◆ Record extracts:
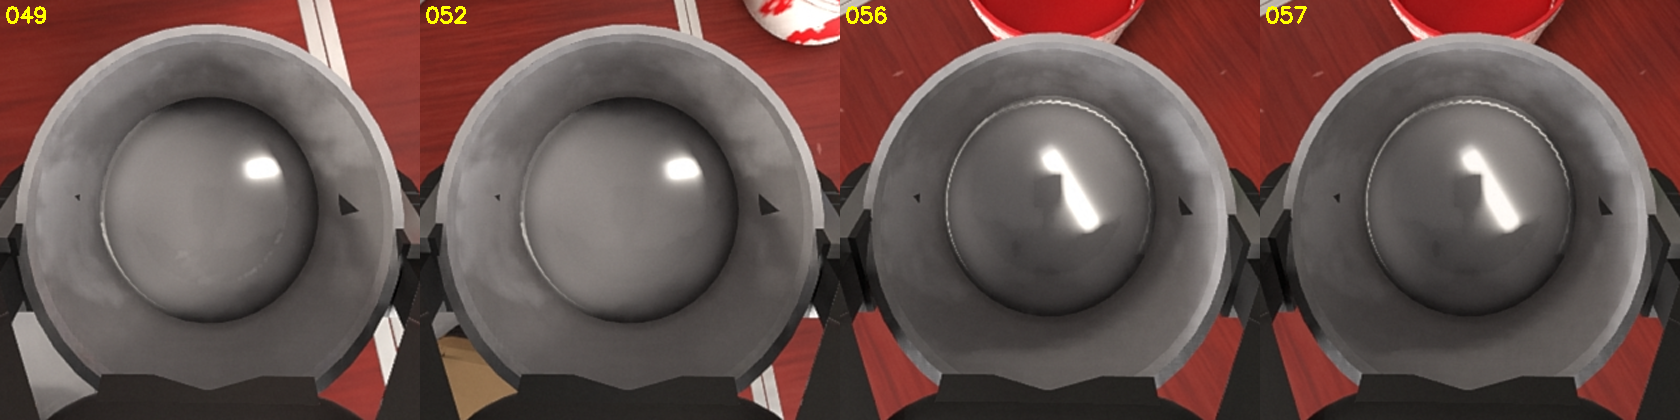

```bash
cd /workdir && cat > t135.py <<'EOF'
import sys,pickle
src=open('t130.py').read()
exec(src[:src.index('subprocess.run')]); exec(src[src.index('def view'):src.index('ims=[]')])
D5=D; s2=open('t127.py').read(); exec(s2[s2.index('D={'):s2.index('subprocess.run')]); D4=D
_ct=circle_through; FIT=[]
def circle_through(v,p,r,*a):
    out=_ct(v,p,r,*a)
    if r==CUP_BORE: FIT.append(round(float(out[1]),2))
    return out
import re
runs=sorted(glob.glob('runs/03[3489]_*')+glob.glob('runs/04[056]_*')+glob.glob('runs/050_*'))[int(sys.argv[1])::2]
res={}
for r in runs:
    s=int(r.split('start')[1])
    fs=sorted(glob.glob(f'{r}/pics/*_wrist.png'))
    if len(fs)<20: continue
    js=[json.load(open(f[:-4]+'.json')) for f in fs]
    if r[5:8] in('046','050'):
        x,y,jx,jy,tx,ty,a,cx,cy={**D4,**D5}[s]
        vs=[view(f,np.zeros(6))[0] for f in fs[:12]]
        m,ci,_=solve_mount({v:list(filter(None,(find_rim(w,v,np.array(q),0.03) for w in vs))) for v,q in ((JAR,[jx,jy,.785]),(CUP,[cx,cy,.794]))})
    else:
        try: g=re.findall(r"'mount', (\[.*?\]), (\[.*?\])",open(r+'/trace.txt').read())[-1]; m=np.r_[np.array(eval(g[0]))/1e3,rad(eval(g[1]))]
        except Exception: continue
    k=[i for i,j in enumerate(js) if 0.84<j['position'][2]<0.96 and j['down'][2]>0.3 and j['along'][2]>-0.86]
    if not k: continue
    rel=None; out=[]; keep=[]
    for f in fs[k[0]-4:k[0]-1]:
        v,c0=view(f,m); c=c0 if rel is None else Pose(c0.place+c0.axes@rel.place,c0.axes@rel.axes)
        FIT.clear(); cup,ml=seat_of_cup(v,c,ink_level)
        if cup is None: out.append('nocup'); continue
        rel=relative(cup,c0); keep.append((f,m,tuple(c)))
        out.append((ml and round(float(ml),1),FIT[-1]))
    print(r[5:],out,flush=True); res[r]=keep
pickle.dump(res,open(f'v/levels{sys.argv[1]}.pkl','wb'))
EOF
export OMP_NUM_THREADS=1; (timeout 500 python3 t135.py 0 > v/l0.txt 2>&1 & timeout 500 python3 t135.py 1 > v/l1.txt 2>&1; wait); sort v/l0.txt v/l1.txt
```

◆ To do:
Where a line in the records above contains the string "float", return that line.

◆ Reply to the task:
    if r==CUP_BORE: FIT.append(round(float(out[1]),2))
        out.append((ml and round(float(ml),1),FIT[-1]))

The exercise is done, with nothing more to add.